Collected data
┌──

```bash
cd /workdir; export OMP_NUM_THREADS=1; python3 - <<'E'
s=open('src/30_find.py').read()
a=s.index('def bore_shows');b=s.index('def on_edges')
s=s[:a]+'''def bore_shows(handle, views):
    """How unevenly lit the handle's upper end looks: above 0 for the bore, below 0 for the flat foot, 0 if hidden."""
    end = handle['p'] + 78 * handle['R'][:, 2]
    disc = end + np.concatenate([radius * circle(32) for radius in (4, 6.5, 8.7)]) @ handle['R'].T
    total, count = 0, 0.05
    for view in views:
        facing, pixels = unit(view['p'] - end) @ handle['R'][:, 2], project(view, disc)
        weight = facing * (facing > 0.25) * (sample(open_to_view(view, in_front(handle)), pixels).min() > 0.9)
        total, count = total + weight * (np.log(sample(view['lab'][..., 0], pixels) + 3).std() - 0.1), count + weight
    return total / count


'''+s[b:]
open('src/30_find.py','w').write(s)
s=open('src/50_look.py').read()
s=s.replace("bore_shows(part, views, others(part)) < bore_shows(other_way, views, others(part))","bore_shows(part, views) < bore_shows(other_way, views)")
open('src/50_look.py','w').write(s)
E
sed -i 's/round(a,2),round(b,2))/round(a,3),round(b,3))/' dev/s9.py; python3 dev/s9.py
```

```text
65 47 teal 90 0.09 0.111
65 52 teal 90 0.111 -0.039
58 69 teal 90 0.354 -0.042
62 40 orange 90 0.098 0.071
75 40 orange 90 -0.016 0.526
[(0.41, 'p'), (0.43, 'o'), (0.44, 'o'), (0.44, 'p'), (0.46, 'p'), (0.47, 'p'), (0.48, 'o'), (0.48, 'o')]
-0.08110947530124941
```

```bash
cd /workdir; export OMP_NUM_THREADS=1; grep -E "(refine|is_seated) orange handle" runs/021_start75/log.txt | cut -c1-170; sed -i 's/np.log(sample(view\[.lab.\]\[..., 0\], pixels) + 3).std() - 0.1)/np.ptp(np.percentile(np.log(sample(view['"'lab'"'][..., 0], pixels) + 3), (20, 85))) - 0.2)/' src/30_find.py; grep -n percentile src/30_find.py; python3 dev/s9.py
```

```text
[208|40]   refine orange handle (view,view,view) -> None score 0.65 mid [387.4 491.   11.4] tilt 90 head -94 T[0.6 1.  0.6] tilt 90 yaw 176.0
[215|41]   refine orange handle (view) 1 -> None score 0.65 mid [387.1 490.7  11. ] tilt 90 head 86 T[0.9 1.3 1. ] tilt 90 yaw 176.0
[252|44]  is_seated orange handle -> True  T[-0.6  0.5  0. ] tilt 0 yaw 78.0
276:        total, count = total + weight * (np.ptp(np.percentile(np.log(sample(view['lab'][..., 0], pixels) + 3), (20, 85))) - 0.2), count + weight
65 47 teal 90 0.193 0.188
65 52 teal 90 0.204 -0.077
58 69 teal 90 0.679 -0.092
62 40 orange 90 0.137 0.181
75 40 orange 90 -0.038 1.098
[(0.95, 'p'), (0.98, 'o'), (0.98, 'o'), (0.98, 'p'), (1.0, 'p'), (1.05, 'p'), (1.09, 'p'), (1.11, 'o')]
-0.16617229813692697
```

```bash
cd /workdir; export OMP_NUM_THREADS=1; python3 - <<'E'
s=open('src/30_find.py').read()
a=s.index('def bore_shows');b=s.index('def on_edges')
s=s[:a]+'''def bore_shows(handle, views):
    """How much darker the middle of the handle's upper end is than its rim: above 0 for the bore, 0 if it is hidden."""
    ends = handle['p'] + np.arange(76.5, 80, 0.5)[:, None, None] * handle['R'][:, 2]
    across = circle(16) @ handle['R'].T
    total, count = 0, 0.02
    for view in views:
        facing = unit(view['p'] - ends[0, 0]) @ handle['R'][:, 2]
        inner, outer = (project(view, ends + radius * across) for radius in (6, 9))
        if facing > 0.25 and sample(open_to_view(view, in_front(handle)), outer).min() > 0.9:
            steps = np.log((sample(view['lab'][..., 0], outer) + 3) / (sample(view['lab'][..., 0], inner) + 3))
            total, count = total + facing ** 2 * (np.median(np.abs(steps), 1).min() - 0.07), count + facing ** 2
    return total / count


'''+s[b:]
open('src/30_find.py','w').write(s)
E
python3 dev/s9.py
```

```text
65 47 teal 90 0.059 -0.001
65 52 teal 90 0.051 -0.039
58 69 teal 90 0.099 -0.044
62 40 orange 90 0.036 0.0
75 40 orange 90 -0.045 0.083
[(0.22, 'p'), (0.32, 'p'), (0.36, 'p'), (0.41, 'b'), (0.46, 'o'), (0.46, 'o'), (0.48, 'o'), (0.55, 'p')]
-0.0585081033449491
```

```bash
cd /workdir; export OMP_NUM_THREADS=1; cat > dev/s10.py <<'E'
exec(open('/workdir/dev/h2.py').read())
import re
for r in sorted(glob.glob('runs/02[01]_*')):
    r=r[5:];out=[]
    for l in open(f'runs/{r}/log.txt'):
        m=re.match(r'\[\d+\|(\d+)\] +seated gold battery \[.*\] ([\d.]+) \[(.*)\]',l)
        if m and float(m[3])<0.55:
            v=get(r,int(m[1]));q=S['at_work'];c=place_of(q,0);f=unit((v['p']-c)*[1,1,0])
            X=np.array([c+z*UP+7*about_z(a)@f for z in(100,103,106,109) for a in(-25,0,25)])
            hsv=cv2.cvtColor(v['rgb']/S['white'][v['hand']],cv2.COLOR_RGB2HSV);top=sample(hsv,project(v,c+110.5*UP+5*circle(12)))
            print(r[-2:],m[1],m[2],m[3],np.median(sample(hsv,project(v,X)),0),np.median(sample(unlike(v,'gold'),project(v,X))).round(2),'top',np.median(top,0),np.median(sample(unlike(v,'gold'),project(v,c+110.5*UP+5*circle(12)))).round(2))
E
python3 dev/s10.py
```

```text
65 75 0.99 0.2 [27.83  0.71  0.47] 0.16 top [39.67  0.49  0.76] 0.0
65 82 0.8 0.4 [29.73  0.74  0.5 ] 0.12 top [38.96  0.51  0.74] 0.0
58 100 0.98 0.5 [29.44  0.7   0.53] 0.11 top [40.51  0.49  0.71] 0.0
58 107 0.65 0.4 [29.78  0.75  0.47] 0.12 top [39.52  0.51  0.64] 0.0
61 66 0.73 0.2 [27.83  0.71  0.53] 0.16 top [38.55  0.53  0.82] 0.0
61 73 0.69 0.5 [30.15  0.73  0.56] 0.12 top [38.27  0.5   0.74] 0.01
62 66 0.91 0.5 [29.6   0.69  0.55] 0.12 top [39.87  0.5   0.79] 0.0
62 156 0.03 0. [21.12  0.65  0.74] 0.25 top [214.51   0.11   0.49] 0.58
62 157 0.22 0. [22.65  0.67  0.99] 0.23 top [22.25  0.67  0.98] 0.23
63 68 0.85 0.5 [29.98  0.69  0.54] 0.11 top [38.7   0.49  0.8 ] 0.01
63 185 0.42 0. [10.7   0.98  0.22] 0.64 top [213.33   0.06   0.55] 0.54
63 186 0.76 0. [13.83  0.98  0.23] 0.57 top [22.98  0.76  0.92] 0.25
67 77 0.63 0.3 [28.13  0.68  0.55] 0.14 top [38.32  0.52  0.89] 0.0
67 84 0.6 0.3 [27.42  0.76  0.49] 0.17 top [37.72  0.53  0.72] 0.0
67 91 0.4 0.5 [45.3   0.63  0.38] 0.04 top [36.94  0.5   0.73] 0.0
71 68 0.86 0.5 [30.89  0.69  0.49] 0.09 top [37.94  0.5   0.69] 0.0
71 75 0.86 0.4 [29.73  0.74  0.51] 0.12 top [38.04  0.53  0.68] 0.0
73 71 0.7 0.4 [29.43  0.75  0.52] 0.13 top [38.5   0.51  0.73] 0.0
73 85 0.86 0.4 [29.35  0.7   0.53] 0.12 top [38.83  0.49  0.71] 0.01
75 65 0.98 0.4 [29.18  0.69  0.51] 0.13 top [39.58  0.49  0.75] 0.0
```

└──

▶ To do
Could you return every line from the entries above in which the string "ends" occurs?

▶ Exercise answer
    ends = handle['p'] + np.arange(76.5, 80, 0.5)[:, None, None] * handle['R'][:, 2]
        facing = unit(view['p'] - ends[0, 0]) @ handle['R'][:, 2]
        inner, outer = (project(view, ends + radius * across) for radius in (6, 9))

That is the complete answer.